Europe must help Italy cope with migrant influx says Alfano

'Most are asylum seekers who don't want to stay in Italy'

(ANSA) - Rome, April 9 - Interior Minister Angelino Alfano in an interview Wednesday said most migrants now disembarking on Italy's shores are political asylum seekers, and Europe must give Italy a hand in processing and relocating them.
    ''Hundreds of thousands are in Libya waiting to get on a boat'', Alfano told Sole 24 Ore financial paper's Radio24.
    ''It is of the essence that the international community set up refugee camps as well as bilateral control over coasts and departures''.
    The minister's comments followed on news that Italian authorities rescued some 4,000 migrants off several unseaworthy boats in the past 48 hours. Every year, tens of thousands of migrants arrive in Italy, which is the first landfall for those trying to reach Europe by boat from North Africa.
    Many die while attempting the hazardous crossing in rickety, overcrowded vessels after being charged exorbitant prices by human traffickers.
    After some 400 people drowned in two migrant-boat disasters in October 2013, Italy set up a surveillance and rescue operation called Mare Nostrum to prevent further deaths at sea. ''We are rescuing thousands of migrants with our ships'', Alfano continued. ''We must speed up procedures to expel those who have no right to stay, and to receive those who have a right to asylum''.
    Some 15,000 migrants have landed on Italy's coasts since the beginning of the year, Alfano said.
    ''Most asylum seekers don't even want to stay in Italy.
    Other countries must take these people in, because that's where they wanted to go in the first place'', the minister explained.
    ''Europe must understand that we can't take them all in.
    And the EU needs to boost our border defense system'', said Alfano.
    He went on to blast critics in the anti-immigration Northern League, which sponsored a law making illegal immigration a crime that was recently repealed.
    ''I would remind them that the migrant influx peaked in 2011, just after illegal immigration was criminalized'', the minister said.
    Also on Wednesday, the chairman of the Senate human rights commission refuted the minister's claims that Italy is under attack by a wave of migrants.

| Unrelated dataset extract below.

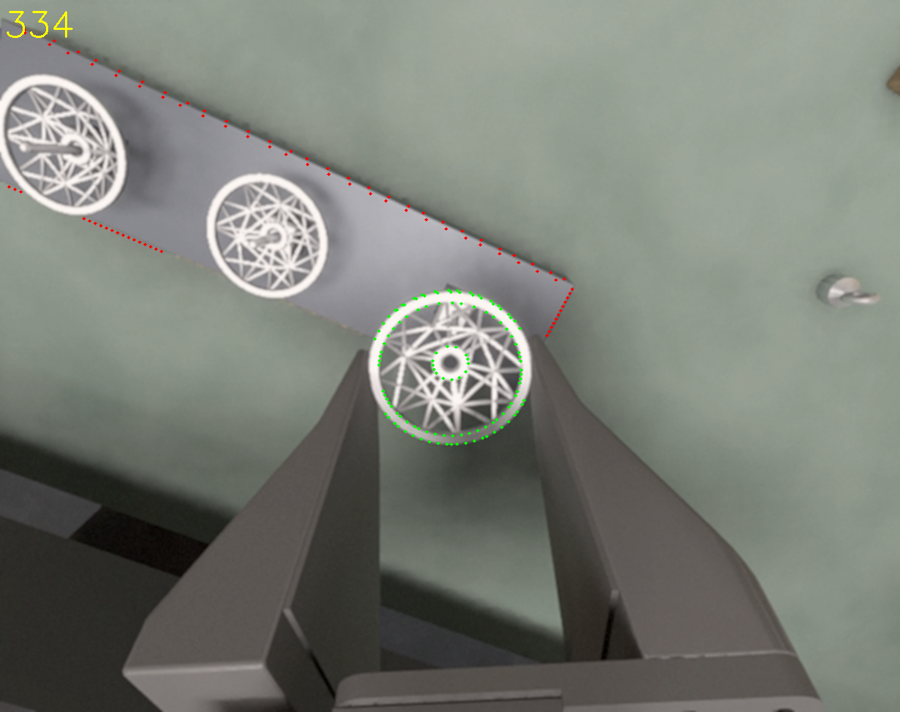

    ''This is not an invasion. We've known for a long time that this was going to happen'', said Senator Luigi Manconi. ''We should take a serious look at ourselves and at the reasons why we failed to take the necessary steps to receive people we can easily take care of, without involving other European countries''.
    ''Italy must do its part, and on this matter our conscience is not as clear as it should be'', he added.
    The country must put its own house in order, both in terms of domestic policy and of international treaties it has signed on to but doesn't always respect, the Senator pointed out.